Ahora, háganme el favor y consideren despacio la escena, que tiene su puntito. Imaginen ese bergantín corsario de doce bancos que se acerca por barlovento. Imaginen a esos feroces turcos, o berberiscos, o lo que fueran –veintisiete, según detalla la relación–, amontonados en la proa y en la regala, blandiendo alfanjes y relamiéndose con la perspectiva, en plan tripulación del capitán Garfio. Imaginen la sonora rechifla del personal cuando se percata de que en la cubierta de la presa no hay más que tres frailes arrodillados y dándose golpes de pecho.
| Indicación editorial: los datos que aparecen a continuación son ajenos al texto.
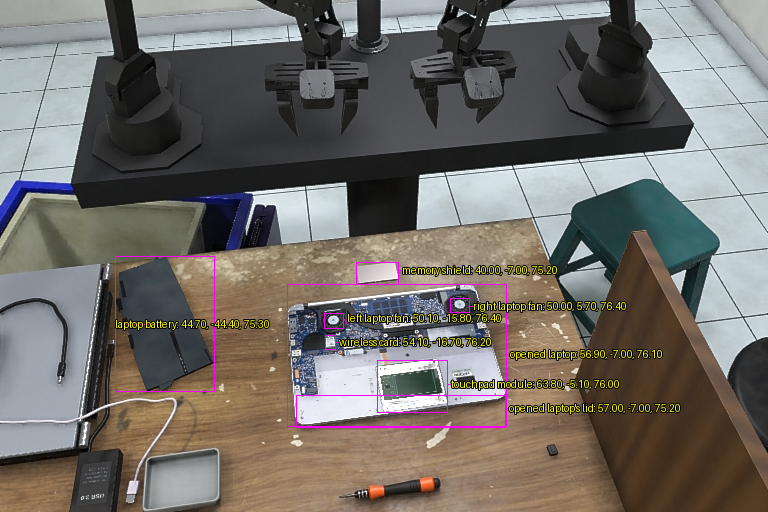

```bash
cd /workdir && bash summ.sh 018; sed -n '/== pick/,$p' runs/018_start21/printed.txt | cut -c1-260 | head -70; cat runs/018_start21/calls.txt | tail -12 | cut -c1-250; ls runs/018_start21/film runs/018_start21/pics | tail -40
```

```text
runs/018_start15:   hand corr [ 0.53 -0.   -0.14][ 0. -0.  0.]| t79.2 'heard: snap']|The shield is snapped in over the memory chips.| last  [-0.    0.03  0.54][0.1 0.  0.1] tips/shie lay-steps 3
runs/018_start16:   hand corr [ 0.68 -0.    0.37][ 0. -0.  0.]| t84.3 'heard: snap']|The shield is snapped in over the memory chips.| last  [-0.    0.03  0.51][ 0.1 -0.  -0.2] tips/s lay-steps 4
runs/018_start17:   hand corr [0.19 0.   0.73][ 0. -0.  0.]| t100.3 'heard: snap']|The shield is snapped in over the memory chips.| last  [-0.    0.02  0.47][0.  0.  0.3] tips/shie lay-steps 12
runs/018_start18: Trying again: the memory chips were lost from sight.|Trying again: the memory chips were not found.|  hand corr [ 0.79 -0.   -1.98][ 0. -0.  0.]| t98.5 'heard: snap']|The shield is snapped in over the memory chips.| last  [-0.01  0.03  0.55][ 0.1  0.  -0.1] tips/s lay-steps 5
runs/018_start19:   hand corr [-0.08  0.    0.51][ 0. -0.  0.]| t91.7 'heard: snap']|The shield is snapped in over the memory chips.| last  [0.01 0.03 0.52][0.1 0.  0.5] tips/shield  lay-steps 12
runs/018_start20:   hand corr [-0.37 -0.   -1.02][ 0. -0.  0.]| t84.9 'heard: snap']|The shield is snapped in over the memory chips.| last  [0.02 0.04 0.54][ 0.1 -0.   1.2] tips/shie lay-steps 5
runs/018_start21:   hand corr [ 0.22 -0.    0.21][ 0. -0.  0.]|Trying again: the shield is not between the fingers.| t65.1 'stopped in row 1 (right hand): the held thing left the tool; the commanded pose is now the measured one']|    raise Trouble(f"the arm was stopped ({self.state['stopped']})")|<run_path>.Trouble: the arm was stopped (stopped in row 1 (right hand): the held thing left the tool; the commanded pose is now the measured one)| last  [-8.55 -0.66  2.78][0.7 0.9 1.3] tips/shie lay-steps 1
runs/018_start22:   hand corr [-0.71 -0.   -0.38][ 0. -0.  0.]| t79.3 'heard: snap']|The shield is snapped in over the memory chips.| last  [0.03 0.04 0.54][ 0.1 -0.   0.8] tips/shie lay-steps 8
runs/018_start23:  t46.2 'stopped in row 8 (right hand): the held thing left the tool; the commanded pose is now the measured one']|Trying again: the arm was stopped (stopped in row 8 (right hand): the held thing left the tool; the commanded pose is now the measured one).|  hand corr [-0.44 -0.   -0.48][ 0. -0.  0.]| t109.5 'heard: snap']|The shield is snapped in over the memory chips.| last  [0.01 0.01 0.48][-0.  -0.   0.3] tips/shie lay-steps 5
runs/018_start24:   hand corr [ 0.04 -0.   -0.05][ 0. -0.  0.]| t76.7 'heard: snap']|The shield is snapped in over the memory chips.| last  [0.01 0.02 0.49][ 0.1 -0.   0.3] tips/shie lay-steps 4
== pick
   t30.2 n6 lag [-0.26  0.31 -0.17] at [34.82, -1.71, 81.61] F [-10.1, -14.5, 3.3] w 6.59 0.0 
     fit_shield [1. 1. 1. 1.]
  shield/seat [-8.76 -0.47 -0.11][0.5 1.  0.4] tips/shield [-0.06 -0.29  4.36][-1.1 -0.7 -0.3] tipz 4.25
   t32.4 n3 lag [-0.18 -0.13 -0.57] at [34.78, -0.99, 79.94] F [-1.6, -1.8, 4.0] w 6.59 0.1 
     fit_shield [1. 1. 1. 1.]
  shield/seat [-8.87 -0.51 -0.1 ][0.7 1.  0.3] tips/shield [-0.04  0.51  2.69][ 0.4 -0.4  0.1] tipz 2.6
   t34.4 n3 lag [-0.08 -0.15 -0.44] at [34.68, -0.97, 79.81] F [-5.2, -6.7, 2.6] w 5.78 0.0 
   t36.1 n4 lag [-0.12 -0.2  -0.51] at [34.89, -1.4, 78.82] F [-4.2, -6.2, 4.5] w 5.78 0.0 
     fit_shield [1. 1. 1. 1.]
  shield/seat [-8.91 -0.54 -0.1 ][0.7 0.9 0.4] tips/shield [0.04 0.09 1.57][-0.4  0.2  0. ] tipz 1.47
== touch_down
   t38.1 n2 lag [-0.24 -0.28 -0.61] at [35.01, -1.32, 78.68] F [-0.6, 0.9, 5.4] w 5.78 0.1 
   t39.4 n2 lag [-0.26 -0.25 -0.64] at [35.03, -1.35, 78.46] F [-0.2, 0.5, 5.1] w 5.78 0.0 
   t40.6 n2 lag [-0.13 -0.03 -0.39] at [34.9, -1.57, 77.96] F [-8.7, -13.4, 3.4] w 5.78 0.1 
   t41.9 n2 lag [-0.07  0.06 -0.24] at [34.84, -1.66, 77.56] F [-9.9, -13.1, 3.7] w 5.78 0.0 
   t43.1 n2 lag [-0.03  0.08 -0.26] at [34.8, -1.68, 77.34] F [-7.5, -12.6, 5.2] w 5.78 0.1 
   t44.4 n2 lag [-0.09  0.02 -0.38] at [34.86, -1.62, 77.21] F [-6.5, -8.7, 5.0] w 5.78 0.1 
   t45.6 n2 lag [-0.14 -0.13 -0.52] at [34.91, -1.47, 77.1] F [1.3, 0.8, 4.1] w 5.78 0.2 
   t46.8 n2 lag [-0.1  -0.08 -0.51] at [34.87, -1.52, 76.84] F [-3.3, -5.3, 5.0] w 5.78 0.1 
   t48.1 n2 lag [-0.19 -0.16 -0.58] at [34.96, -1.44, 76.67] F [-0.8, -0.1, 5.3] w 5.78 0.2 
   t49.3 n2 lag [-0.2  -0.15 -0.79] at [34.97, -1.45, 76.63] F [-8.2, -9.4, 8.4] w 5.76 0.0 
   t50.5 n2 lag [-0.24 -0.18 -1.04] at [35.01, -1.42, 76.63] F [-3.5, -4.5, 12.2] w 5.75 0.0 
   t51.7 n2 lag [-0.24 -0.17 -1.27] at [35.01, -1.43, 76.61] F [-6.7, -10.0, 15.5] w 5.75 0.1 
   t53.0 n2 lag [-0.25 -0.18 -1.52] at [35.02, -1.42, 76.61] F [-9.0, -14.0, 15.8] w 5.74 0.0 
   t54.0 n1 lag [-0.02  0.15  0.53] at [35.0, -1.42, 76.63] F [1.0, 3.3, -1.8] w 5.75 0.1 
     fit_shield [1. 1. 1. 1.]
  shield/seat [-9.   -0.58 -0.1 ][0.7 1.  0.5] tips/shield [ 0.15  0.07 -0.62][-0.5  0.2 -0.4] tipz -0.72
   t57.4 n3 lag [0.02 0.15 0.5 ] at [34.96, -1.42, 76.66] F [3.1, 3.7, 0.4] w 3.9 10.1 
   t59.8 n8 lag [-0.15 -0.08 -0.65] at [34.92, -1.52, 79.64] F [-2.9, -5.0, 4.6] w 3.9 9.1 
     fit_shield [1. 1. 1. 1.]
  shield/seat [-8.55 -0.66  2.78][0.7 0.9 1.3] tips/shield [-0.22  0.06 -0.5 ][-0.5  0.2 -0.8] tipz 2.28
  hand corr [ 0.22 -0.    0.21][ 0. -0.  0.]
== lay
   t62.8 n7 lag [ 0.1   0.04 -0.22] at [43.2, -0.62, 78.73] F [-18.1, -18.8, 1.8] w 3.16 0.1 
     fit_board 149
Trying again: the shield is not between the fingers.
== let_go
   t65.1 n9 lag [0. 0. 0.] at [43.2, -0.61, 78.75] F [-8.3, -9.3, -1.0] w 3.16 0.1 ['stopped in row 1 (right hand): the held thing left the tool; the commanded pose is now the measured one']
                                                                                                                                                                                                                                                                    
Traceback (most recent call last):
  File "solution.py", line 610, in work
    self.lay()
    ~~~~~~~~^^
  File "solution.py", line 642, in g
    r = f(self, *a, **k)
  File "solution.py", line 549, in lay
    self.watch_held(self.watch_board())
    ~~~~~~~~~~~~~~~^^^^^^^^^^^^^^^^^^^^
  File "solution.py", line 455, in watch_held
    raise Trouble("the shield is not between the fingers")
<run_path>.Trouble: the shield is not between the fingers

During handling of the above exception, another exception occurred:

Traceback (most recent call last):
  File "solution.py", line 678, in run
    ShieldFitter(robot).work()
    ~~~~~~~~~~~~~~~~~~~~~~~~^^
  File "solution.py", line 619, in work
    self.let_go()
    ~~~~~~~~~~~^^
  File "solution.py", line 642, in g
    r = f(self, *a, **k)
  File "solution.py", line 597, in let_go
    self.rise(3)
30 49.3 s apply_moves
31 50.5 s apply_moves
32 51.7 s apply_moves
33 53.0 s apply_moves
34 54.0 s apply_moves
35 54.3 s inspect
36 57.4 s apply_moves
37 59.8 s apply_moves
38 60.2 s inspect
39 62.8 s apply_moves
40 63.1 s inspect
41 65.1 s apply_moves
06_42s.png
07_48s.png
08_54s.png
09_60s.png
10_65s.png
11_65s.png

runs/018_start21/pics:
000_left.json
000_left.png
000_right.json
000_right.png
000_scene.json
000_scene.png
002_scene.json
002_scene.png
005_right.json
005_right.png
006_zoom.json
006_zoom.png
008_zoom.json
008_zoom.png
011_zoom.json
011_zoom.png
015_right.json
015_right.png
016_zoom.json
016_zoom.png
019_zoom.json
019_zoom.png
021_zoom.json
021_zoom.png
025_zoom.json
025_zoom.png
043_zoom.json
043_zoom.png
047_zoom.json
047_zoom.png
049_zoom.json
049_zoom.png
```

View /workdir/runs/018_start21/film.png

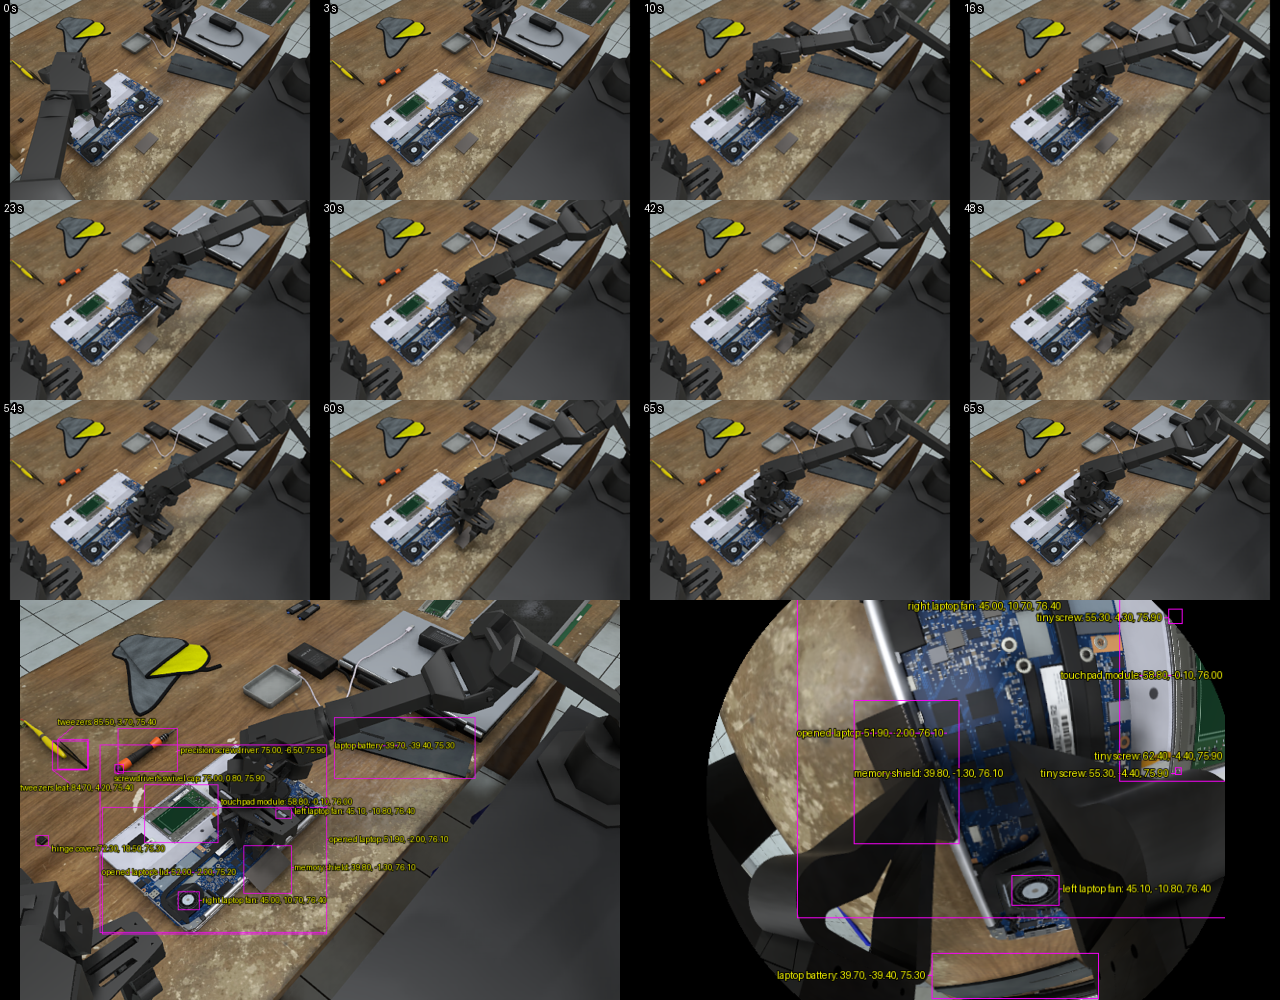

Y en ésas, cuando los dos barcos están abarloados y los turcos se disponen a saltar al abordaje, los tres frailes –los supongo jóvenes, o cuajados y correosos, duros, muy de su tiempo– se levantan, largan una escopetada a quemarropa que pone a tres malos mirando a Triana, y luego, gritando como locos Santiago y cierra España, Jesucristo y María Santísima, o sea, llamando en su auxilio al santoral completo y al copón de Bullas, tras embrazar las almohadas como rodelas, se meten en la nave corsaria a mandoble limpio, acuchillando como fieras, dejando a los turcos con la boca abierta, perdón, oiga, vamos a ver, aquí hay un error, los que teníamos que abordar éramos nosotros. Con la cara del Coyote tras caerle encima la caja de caudales que tenía preparada para aplastar al Correcaminos. Y así, en ese plan, dejando la mansedumbre cristiana para días más adecuados, los frailes escabechan en tres minutos a doce malos, que se dice pronto, y otros cinco se tiran al agua, chof, chof, chof, chof, chof, y el resto, con varios heridos, pide cuartel y se rinde después de que fray Miguel Ramasa le atraviese el pecho con un chuzo al arráez corsario, «juntándose los dos tanto, que le alcançó el turco a morder en una mano, y acudiendo fray Andrés Coria le acabó de matar». Con dos cojones. 

Ocurrió el 21 de octubre de 1634, día de santa Úrsula y de las Once Mil –una más, una menos– Vírgenes. Y qué quieren que les diga. Me encantan esos tres frailes.